Expiration dates are a luxury America’s neediest cannot afford. CREDIT: SHUTTERSTOCK
Expiration dates are a luxury America’s neediest cannot afford. CREDIT: SHUTTERSTOCK

A small town outside Pittsburgh is getting a new, unusual grocery shopping option. Denise Marte is opening a store that will sell dented cans, bent boxes, and expired packages of food and other necessities at cut-rate prices in Rural Valley, PA.

Marte Mart is the latest entrant into a business category known as food salvage stores. The stores buy damaged goods that traditional retailers refuse, and they are regulated by the Food and Drug Administration like any other food provider.

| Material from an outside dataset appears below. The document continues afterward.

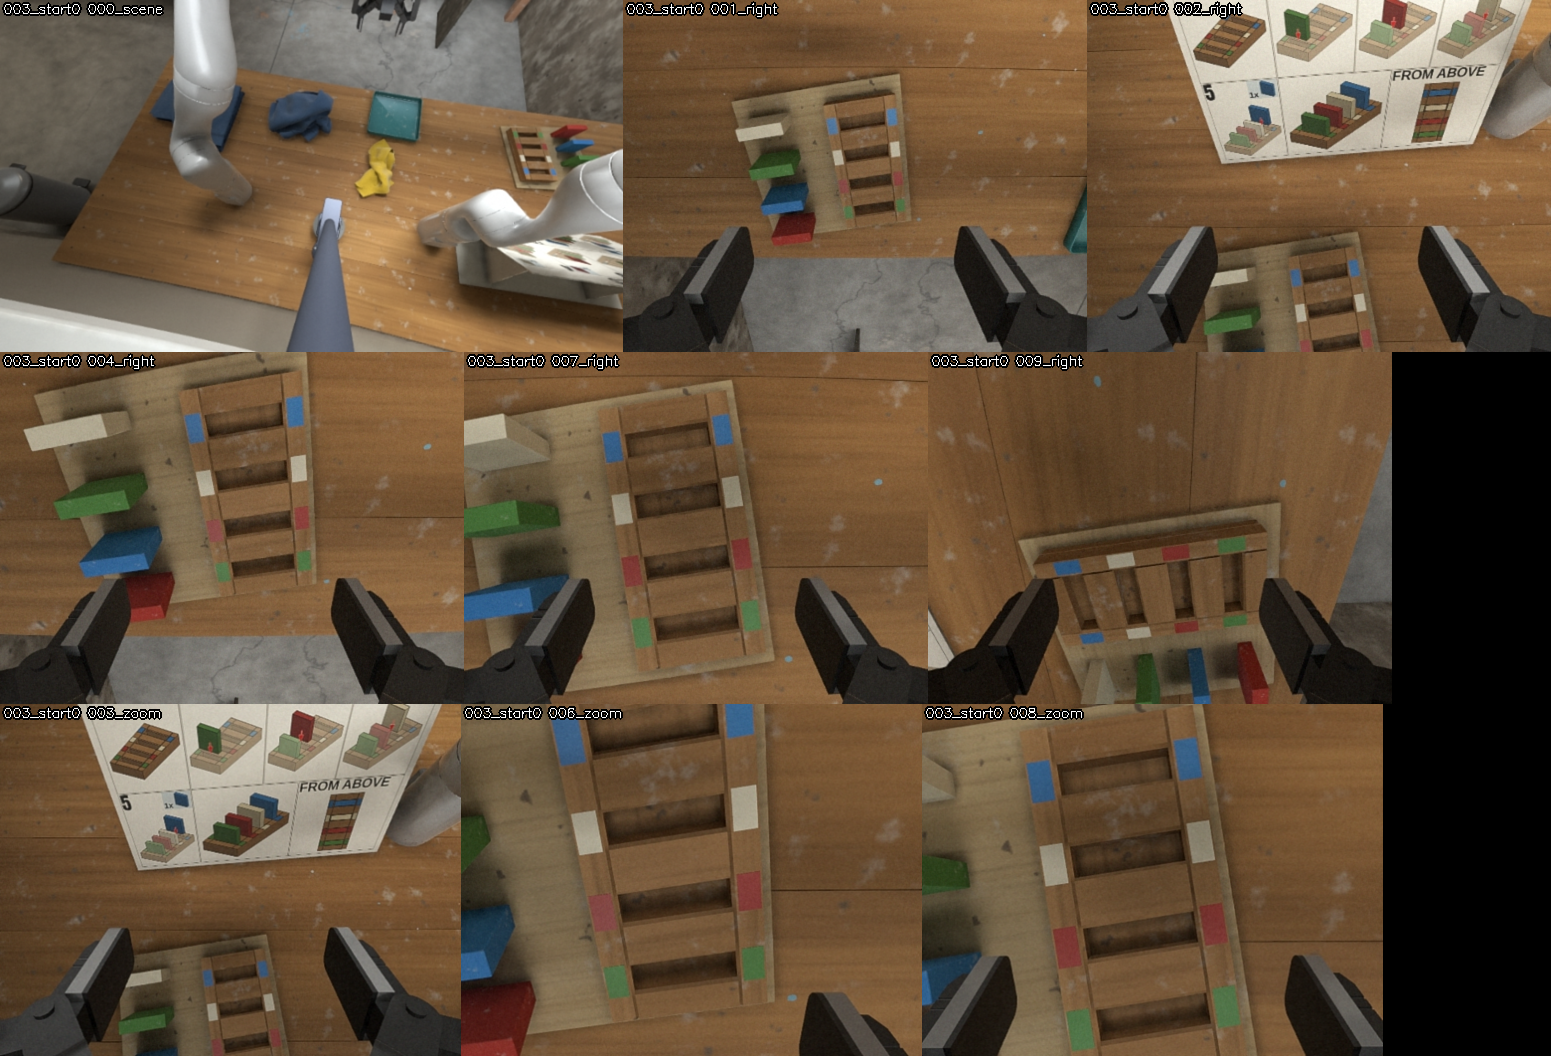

With prices of staple foods rising and the slow recovery from the recession leaving food budgets tight for millions, the stores have found success in other parts of the country, and Marte’s will bring the idea to Armstrong County.

The Pittsburgh-area county has a median household income of about $43,000, which is about one fifth below both the state and national medians. Its poverty rate of 15.2 percent is below the national figure but high for Pennsylvania, which reports a statewide poverty rate of 13.7 percent in the most recent Census data.

Armstrong has less of a hunger problem than you might expect given those economic statistics, however. One county resident in every eight lived in a food-insecure household, meaning that they cannot consistently provide adequate nutrition for everyone at the table throughout the year. The rate is closer to one in seven for Pennsylvania as whole and one in six nationwide, according to Feeding America.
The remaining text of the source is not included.